AUTHOR=Kramer William , Amirsadeghi Sasan , McKenzie-Gopsill Andrew , Swanton Clarence J. 

TITLE=Changes in the nitrate assimilation pathway serve as a component of maize stress response to competition cues

JOURNAL=Frontiers in Plant Science

VOLUME=Volume 16 - 2025

YEAR=2025

URL=https://www.frontiersin.org/journals/plant-science/articles/10.3389/fpls.2025.1617659

DOI=10.3389/fpls.2025.1617659

ISSN=1664-462X

ABSTRACT=The impact of plant competition cues on nitrate levels and their assimilation in major crop plants remains largely unknown. This study investigated how low red to far-red (R:FR) light, a signal of plant competition, affects nitrate levels and assimilation in maize and soybean seedlings. Maize and soybean seedlings were exposed to low R:FR light conditions (R:FR ≈ 0.5) that mimicked nearby weeds or artificial sources.
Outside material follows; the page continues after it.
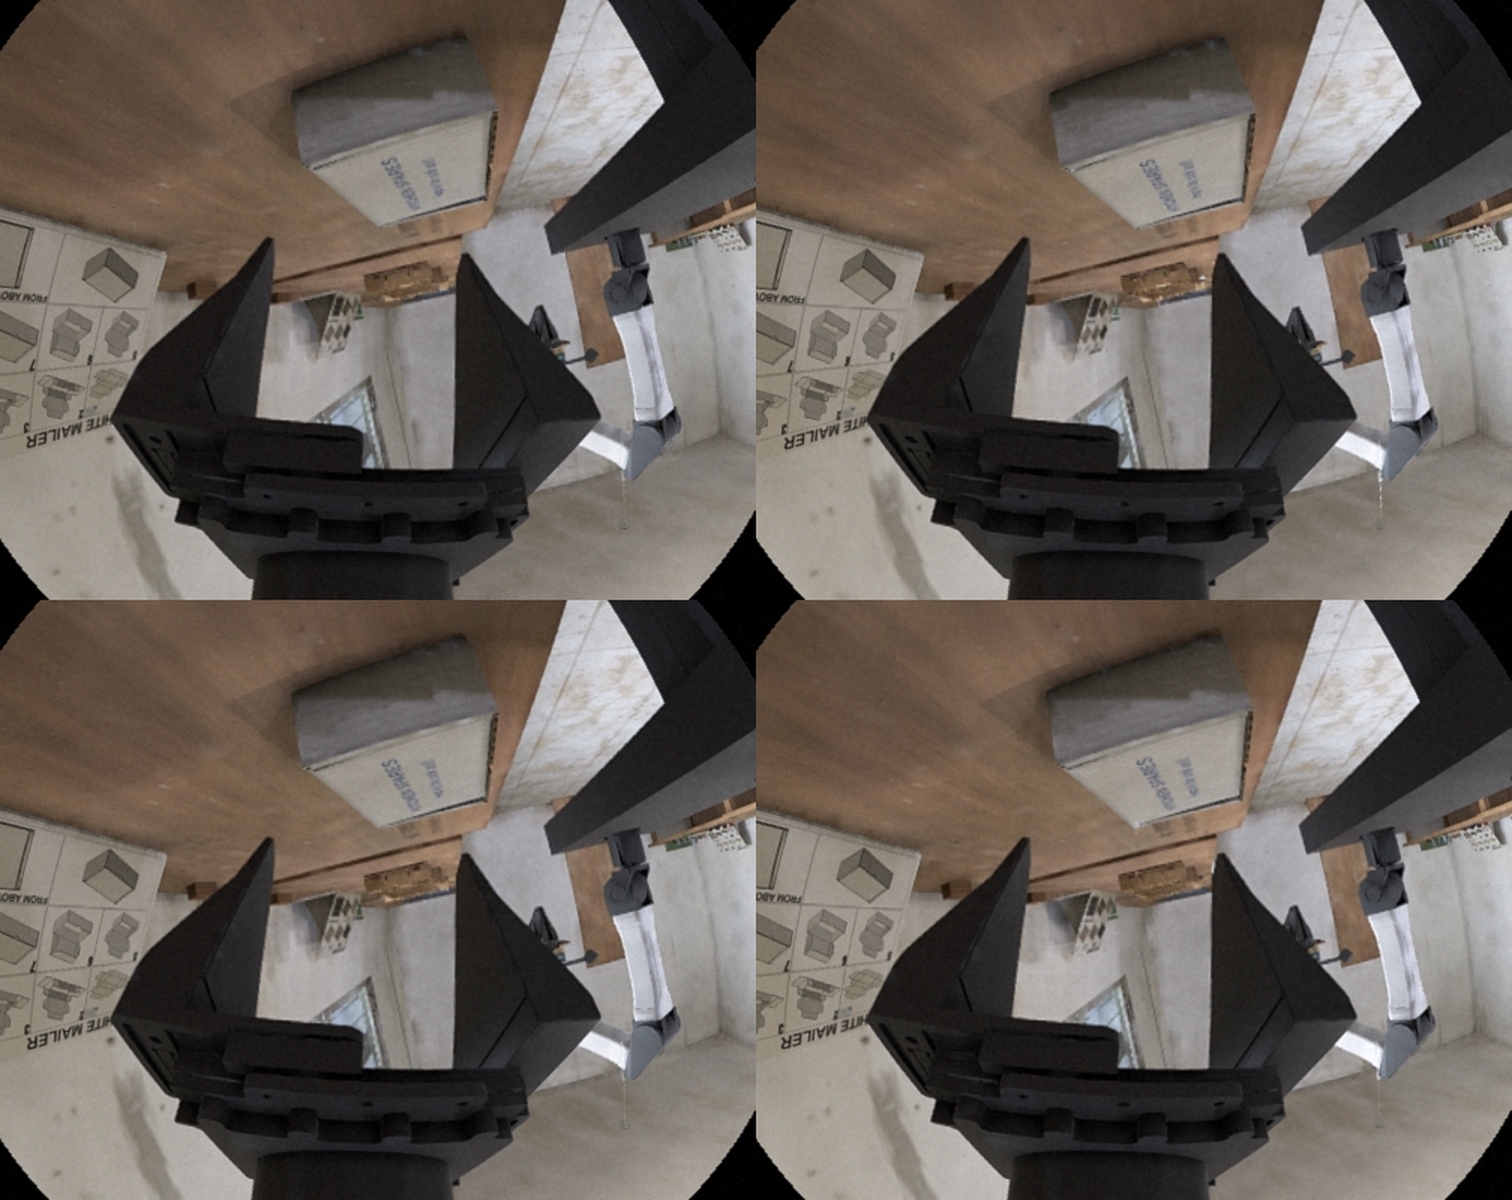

Additional treatments included individual soybean seedlings subjected to a soybean canopy. Biochemical assays and RNA-sequencing were used to assess nitrate levels, assimilation-related enzymes, and gene expression. Low R:FR light led to increased leaf nitrate levels in maize by 95% and 52% compared to the weed-free control (R:FR ≈ 2.8), and in soybean by 50% and 63%, while ammonium levels remained unchanged. A 37% increase in leaf nitrate level was also observed in soybean exposed to canopy conditions. In maize, nitrate accumulation was linked to reduced activity of ferredoxin-dependent glutamine:2-oxoglutarate aminotransferase (fd-GOGAT), while activities of nitrate reductase, nitrite reductase, glutamine synthetase, and NADH-GOGAT were unaffected. RNA-sequencing of maize leaves did not show altered expression of tonoplast localized nitrate transporter genes. These findings suggest that low R:FR light, as a plant competition cue, promotes nitrate accumulation in maize and soybean, potentially by altering nitrate assimilation pathways rather than transport or storage. This response may influence crop growth and metabolism under competition stress.